Password Delivery Is the Last Manual Step in Onboarding

By Sandra Saluti May 18, 2026
New employee locked out on first day — automated password delivery with Entra ID Lifecycle Workflows

Accounts don’t always get created on the hire date. HR systems feed into provisioning pipelines days or weeks early. Managers put in requests ahead of time. IT gets ahead of the queue. Sometimes someone just creates the account manually because it’s easier than waiting for automation to catch up.
However it happens, the result is the same. The account exists. A password gets generated. And that password has to go somewhere — usually a manager’s inbox — weeks before the employee starts. The account sits there, enabled, inactive, with a known credential and no one watching it.
Then day one arrives. The new employee sits at their desk. The account exists. Access is provisioned. They just can’t log in — which is the one thing they actually need to do.
The person sorting it out is usually dealing with ten other things at 8am on a Monday. The first experience the employee has with IT is waiting.
It’s also an unnecessary burden on the manager. Getting a password to a new employee means knowing the right process, reaching the right people during office hours, and figuring out how to pass a credential on securely. Most managers don’t think about any of that. They just want their new team member to be able to work. Which is fair. That’s their job.

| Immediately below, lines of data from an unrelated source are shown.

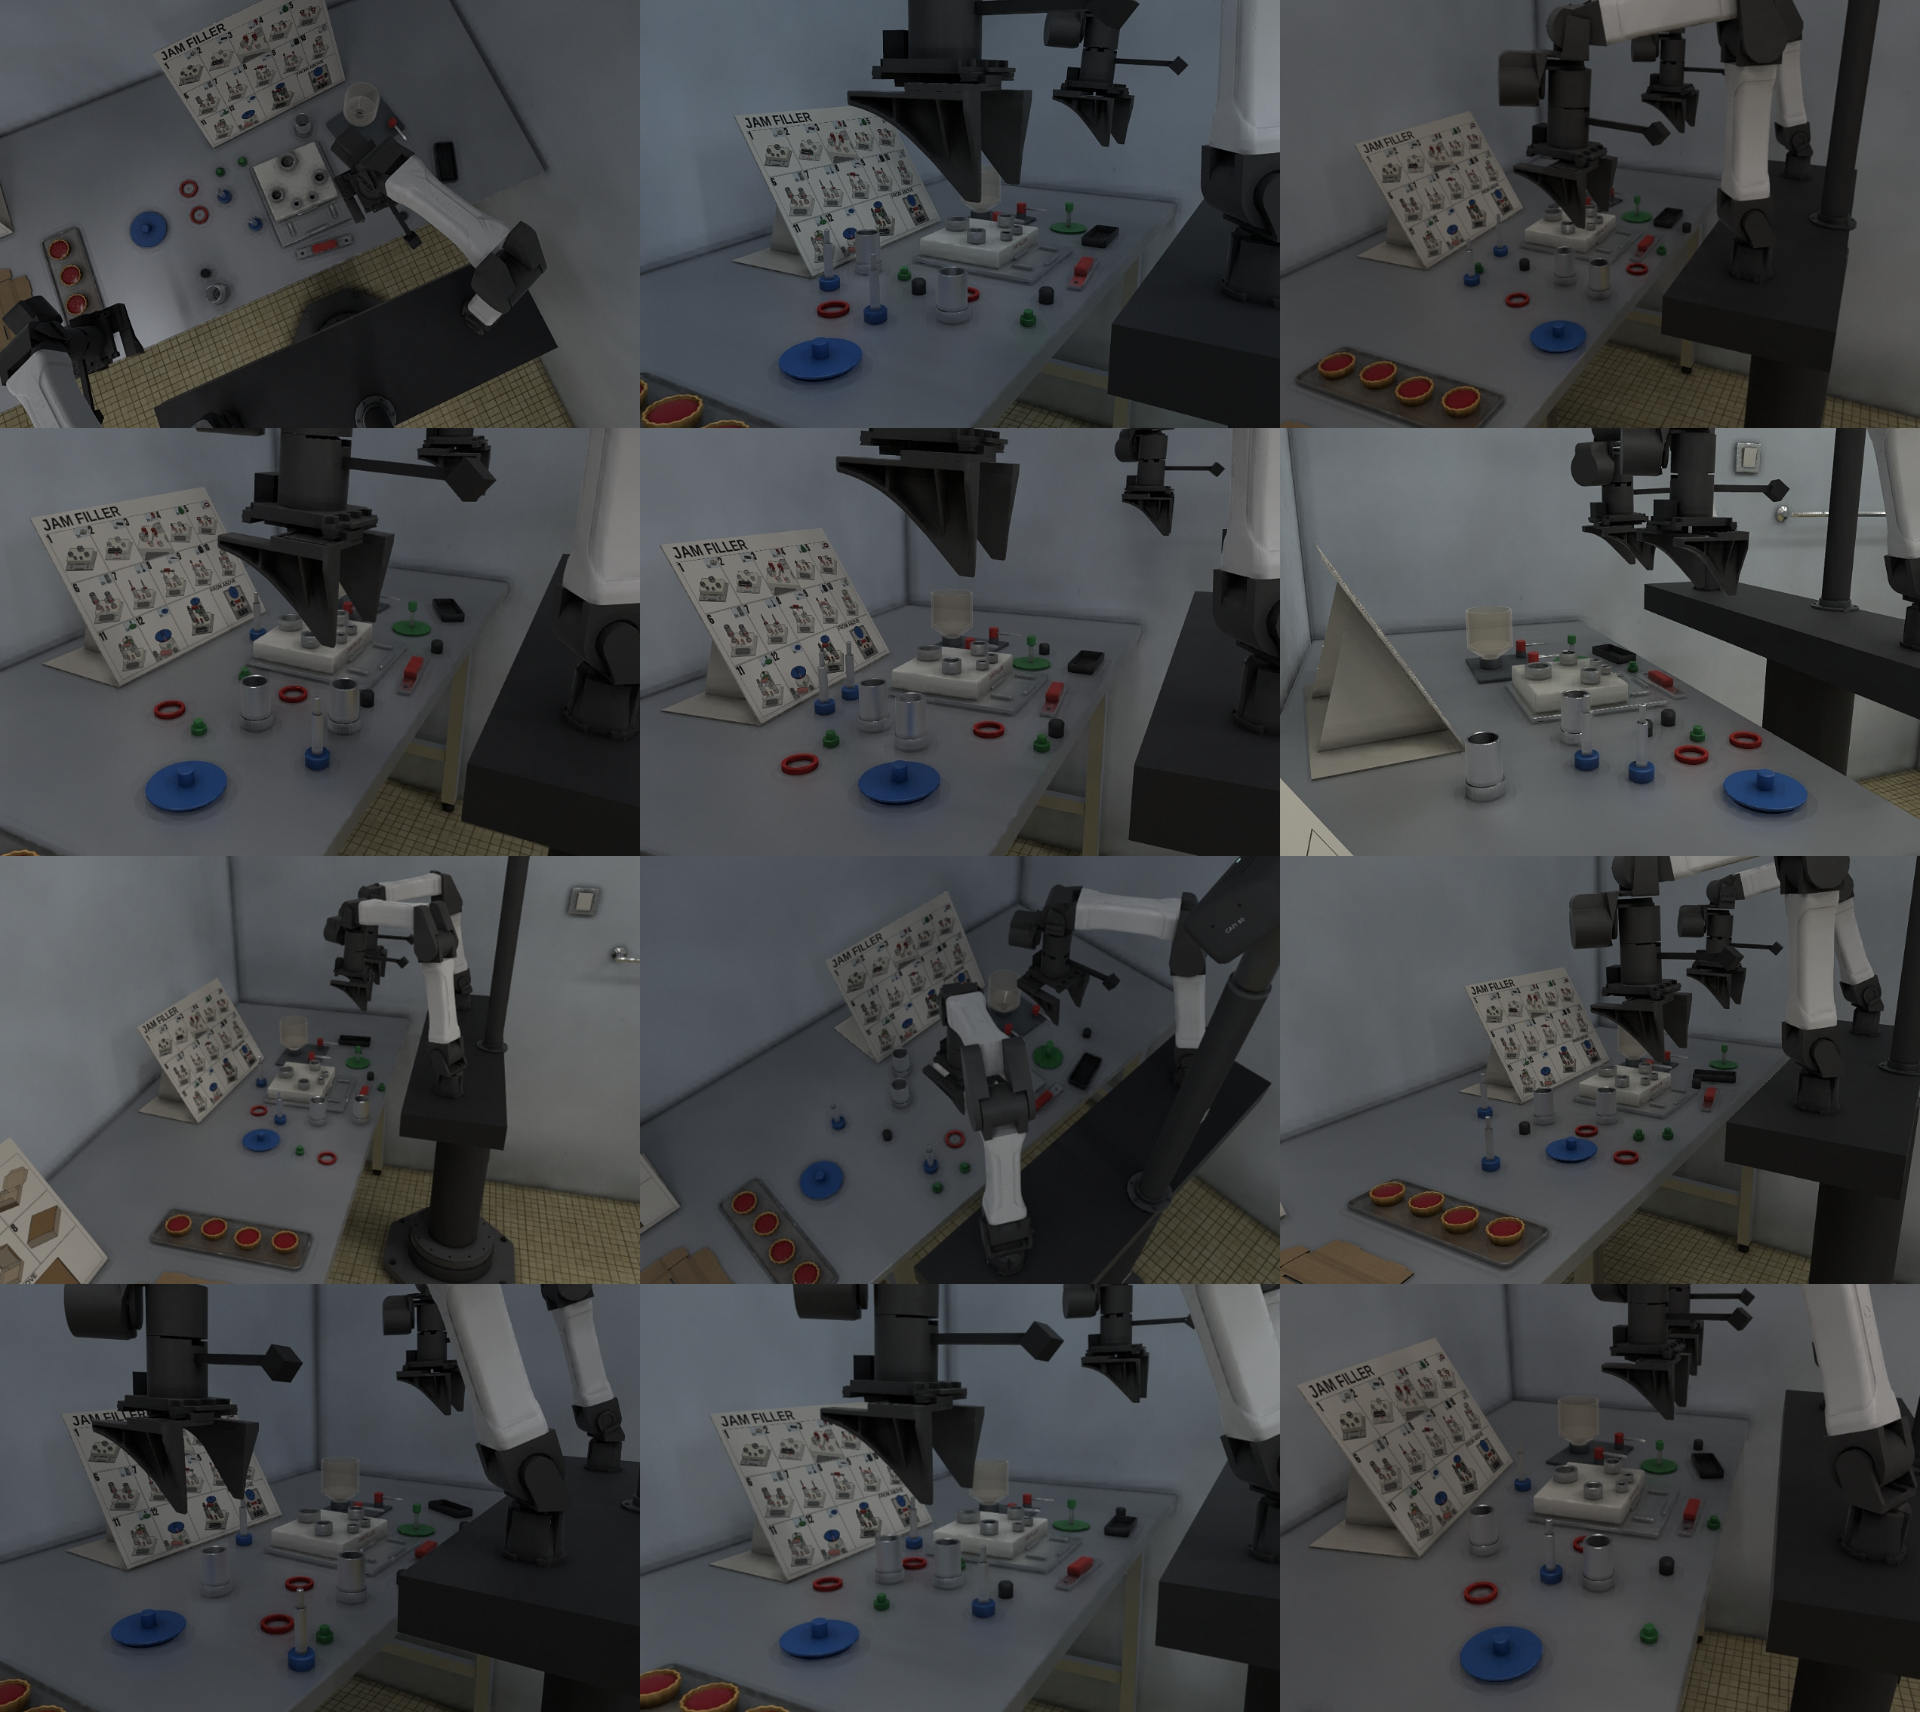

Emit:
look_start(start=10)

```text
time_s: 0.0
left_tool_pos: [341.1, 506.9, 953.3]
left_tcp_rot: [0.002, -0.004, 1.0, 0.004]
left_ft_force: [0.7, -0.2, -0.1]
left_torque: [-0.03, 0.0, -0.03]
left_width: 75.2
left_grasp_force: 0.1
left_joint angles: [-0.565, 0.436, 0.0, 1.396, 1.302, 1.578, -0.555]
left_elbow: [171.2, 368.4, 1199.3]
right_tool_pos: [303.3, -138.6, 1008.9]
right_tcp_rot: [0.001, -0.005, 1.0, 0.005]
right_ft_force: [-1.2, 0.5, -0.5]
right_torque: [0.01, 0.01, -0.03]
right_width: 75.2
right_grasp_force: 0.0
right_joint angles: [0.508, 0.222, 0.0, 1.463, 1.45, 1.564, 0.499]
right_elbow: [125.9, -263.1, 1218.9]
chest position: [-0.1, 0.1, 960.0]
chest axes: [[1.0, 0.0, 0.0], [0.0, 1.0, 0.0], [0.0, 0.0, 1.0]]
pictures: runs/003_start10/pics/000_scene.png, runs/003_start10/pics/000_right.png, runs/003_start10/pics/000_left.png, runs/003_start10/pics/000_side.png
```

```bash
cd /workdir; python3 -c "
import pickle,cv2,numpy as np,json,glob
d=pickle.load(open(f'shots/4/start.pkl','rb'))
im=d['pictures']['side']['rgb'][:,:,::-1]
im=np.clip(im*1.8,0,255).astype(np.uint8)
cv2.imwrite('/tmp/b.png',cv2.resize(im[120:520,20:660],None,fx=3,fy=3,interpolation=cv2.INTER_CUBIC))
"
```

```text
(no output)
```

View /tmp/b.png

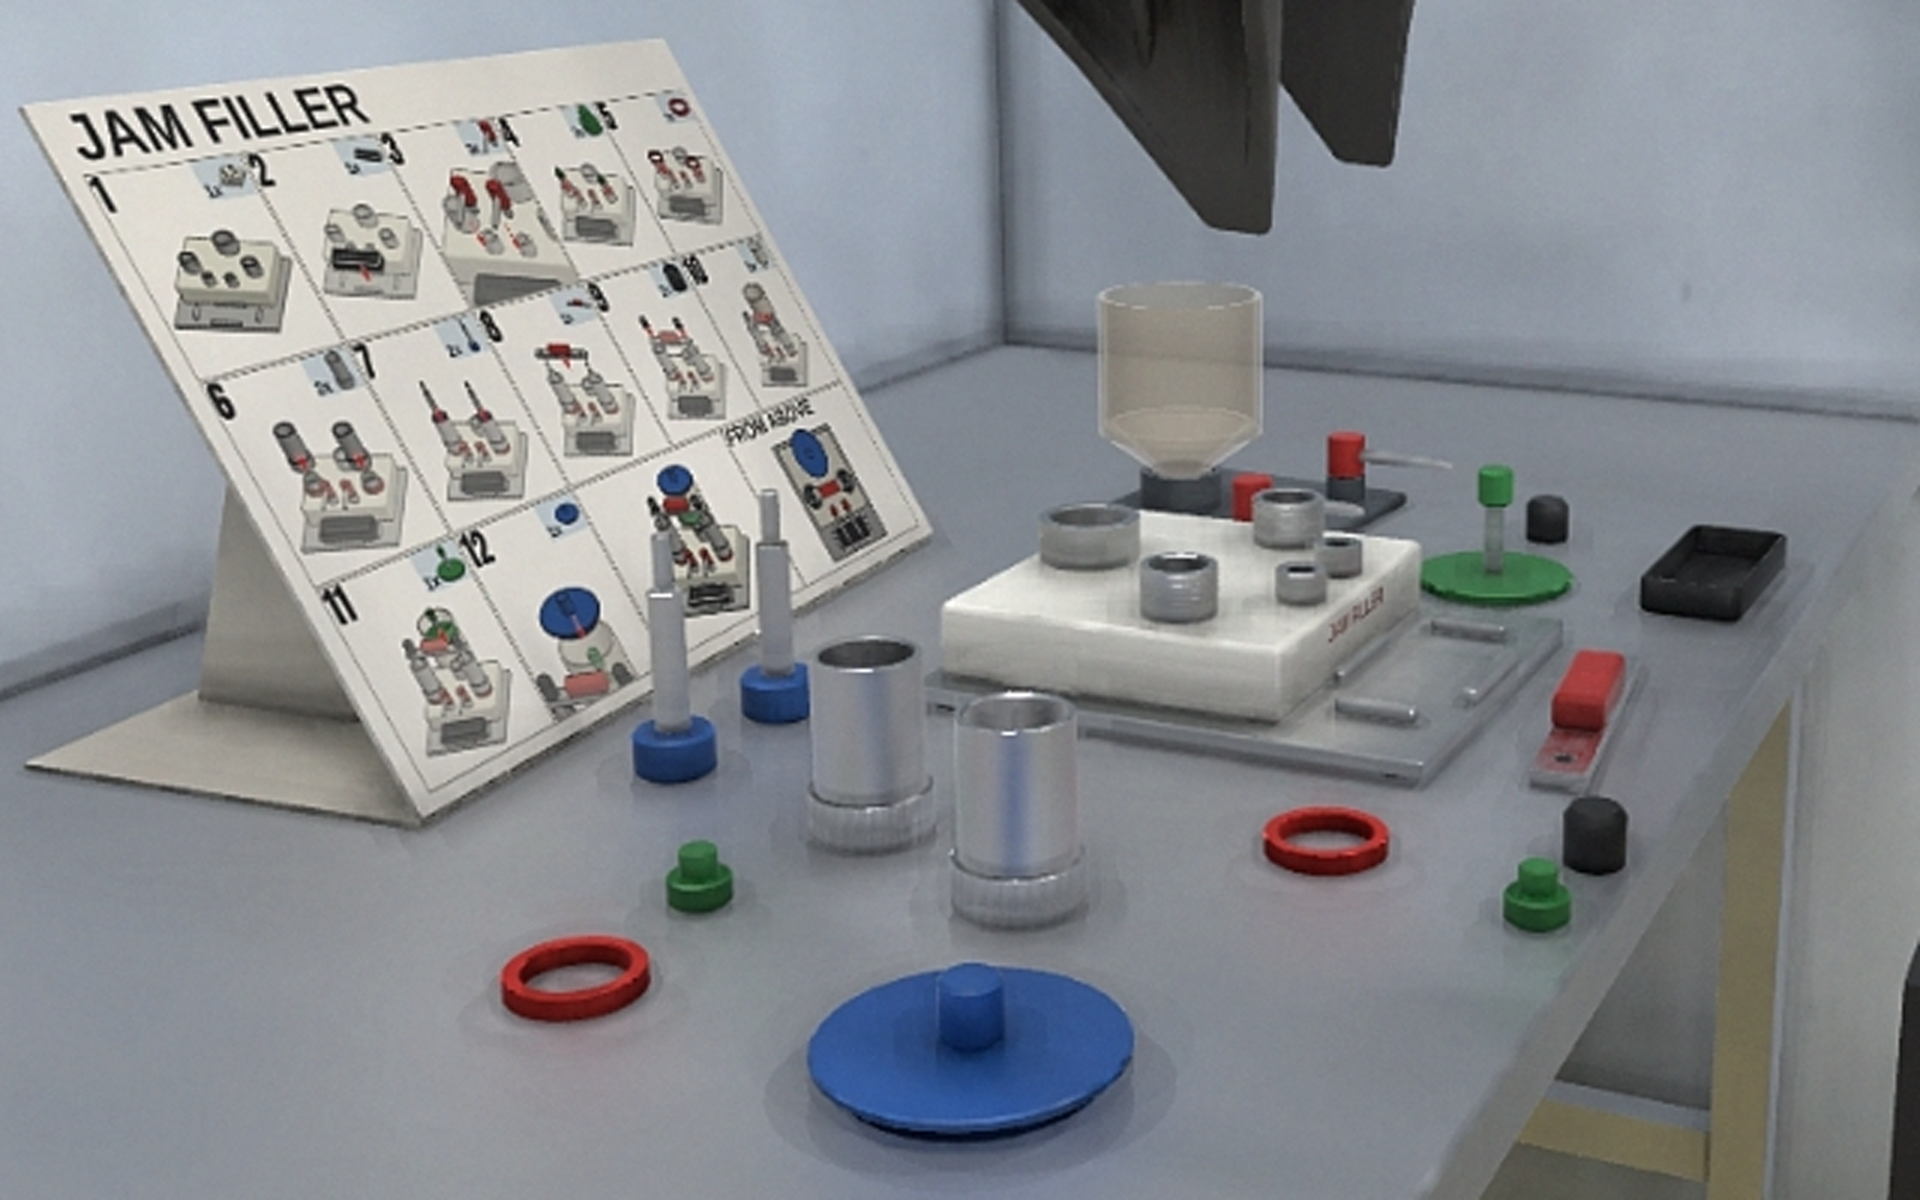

Manual password process flow — manager opens ticket, IT generates password, email chain to employee

The workaround that makes it worse

Picture this. A new hire starts in three weeks. The manager puts in the request early, IT creates the account, and the automation fires off a welcome email with a temporary password. Job done. The account sits there, enabled, for three weeks. It has never been logged into. No activity, no baseline, nothing to compare against. If that password ends up in the wrong place — a forwarded email, a Teams message, an inbox someone else has access to — and someone logs in, Entra ID sees nothing unusual. There’s no behavior to deviate from. The first login just looks like the first login.
Nobody is watching. The manager isn’t thinking about it anymore. IT closed the ticket. The account is just sitting there, open, for three weeks.
Then, a few days before the start date, the manager realizes they still need to actually get the password to the new employee. The one from the email was complicated. Too complicated to read out over the phone or drop in a message. So the manager logs straight into the account and changes it to something easier. Something like Summer2026!. Because the last person got Spring2026! and consistency matters, apparently.
When a manager does this, forceChangePasswordNextSignIn is cleared. No admin action is recorded. Entra ID sees a normal user login and a normal password change. The new password inherits the tenant policy — which usually means it never expires. The sign-in log shows the manager’s device and location. No flags. No alerts.
The employee starts on day one, logs in, everything works. Nobody follows up. Six months later the account is still running on a password the manager picked, shared in a Teams message, never changed by the actual user — and Entra ID considers it perfectly valid. It stopped being a temporary password the moment the manager set it. It was never the employee’s to begin with.
There’s also the MFA problem. New users are usually excluded from MFA Conditional Access during onboarding because they need to register their authentication methods before MFA can be enforced. So when the manager logged in, there was no MFA prompt. In some cases the manager has also registered their own phone as the MFA method on the new account. MFA shows as enabled. It just isn’t protecting the right person.
And that password — the one the manager set — is sitting in a Teams message or an email somewhere in plaintext, with no audit trail and no expiry. The original temporary password is gone. This one isn’t going anywhere.
I have seen this more times than I can count. Different organizations, different industries, different levels of maturity — same outcome. If you work in IT long enough you probably have your own version of this story. The details change. The seasonal password usually doesn’t.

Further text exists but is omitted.